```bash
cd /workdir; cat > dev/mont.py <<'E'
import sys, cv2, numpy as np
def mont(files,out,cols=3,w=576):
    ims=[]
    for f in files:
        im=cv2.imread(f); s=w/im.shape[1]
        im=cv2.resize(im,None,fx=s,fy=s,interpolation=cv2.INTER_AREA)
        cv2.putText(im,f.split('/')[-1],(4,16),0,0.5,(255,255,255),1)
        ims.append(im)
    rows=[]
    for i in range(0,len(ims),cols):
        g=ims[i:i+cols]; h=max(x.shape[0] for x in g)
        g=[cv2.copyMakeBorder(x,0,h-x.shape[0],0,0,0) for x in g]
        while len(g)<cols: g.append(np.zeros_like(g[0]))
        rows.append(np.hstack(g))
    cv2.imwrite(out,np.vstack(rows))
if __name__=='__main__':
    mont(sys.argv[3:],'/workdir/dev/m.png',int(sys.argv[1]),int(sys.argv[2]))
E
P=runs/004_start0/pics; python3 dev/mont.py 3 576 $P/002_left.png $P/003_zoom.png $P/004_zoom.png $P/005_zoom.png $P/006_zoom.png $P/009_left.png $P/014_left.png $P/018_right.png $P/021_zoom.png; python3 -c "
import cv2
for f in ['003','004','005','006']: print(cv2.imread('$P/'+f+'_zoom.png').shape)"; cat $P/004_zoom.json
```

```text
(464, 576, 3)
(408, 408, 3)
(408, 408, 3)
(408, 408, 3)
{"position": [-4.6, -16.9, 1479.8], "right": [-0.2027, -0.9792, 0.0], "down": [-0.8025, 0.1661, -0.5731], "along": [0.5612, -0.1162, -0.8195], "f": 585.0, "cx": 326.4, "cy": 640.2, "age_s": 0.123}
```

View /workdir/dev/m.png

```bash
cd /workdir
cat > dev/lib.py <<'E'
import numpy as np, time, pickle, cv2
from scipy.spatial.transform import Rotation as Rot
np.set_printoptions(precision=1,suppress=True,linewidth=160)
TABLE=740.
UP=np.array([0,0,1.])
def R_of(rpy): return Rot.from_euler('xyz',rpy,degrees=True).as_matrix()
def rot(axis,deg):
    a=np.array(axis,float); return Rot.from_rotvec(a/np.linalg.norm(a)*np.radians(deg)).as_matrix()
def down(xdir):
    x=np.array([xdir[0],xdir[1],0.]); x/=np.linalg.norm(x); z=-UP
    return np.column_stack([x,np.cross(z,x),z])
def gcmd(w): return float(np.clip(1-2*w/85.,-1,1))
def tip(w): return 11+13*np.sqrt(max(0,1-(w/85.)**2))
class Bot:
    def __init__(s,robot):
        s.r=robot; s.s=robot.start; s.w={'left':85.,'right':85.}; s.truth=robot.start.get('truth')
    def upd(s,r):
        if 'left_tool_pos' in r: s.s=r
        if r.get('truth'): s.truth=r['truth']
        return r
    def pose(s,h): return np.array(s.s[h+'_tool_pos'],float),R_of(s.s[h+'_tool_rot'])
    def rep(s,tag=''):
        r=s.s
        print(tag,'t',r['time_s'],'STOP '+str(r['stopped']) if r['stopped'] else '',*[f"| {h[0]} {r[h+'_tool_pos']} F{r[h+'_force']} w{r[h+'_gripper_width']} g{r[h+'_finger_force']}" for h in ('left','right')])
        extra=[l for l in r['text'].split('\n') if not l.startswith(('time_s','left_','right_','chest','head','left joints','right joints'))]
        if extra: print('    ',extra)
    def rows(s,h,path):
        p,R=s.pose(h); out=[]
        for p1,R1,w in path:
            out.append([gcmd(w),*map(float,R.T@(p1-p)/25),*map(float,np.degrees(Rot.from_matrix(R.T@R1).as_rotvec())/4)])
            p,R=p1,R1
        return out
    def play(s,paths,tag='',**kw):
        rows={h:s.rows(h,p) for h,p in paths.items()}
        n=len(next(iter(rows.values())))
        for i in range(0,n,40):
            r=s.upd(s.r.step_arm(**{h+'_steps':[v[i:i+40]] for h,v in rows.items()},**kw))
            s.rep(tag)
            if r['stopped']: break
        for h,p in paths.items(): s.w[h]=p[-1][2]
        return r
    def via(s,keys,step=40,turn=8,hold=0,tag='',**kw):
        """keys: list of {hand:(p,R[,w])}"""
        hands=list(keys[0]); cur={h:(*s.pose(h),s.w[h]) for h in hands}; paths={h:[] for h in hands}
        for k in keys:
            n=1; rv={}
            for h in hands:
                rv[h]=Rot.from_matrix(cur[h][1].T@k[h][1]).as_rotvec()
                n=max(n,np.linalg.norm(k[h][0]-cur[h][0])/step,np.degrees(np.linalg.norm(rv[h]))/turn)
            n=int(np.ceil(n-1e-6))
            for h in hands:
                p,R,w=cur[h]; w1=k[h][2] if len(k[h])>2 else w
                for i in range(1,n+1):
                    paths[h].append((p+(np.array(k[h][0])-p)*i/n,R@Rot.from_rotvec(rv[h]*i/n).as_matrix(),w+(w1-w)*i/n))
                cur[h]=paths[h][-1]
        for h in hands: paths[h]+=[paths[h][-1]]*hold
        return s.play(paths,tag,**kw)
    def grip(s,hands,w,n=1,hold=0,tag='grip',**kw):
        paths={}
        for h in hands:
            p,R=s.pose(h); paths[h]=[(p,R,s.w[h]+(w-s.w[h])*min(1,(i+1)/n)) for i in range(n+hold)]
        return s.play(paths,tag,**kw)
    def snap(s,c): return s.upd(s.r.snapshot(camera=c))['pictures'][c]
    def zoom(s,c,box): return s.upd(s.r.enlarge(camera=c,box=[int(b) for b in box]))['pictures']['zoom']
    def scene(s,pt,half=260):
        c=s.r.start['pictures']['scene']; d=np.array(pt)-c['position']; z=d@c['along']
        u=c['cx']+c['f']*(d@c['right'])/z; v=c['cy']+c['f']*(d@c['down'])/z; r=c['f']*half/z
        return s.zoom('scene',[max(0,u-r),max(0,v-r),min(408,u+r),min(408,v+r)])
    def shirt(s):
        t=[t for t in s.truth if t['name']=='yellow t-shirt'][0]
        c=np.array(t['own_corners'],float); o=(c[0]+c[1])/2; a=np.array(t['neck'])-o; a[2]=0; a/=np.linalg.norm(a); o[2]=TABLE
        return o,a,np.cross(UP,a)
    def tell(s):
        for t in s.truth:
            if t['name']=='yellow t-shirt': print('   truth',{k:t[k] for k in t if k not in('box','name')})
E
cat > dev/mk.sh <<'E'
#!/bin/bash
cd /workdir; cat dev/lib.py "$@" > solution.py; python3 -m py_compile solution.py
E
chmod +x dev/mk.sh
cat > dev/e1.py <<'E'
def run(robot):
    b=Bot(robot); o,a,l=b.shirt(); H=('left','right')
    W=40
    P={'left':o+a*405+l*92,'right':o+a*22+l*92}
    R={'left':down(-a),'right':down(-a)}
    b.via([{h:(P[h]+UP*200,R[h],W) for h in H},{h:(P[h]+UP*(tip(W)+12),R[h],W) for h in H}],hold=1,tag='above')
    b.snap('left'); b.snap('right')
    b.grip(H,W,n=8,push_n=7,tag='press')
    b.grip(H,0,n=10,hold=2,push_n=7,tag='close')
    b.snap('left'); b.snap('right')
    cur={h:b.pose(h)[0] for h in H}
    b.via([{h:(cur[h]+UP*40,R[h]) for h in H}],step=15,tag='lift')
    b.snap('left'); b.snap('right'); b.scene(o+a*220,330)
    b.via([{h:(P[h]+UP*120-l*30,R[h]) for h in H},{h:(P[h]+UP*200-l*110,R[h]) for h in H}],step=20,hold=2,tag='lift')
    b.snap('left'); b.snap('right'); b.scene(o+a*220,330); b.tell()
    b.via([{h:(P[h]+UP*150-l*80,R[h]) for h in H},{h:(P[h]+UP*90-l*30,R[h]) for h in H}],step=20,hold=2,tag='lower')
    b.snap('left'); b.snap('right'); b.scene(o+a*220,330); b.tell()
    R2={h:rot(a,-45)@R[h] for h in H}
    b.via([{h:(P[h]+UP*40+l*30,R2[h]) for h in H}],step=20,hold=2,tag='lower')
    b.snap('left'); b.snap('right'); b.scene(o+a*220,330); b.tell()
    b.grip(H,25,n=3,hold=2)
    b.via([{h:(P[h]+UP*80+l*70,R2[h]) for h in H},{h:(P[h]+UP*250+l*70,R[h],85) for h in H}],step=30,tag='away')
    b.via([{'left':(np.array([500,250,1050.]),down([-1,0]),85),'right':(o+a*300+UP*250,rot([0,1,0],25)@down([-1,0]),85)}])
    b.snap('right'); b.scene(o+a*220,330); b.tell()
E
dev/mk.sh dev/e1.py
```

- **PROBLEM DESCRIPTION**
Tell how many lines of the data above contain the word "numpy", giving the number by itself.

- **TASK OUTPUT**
2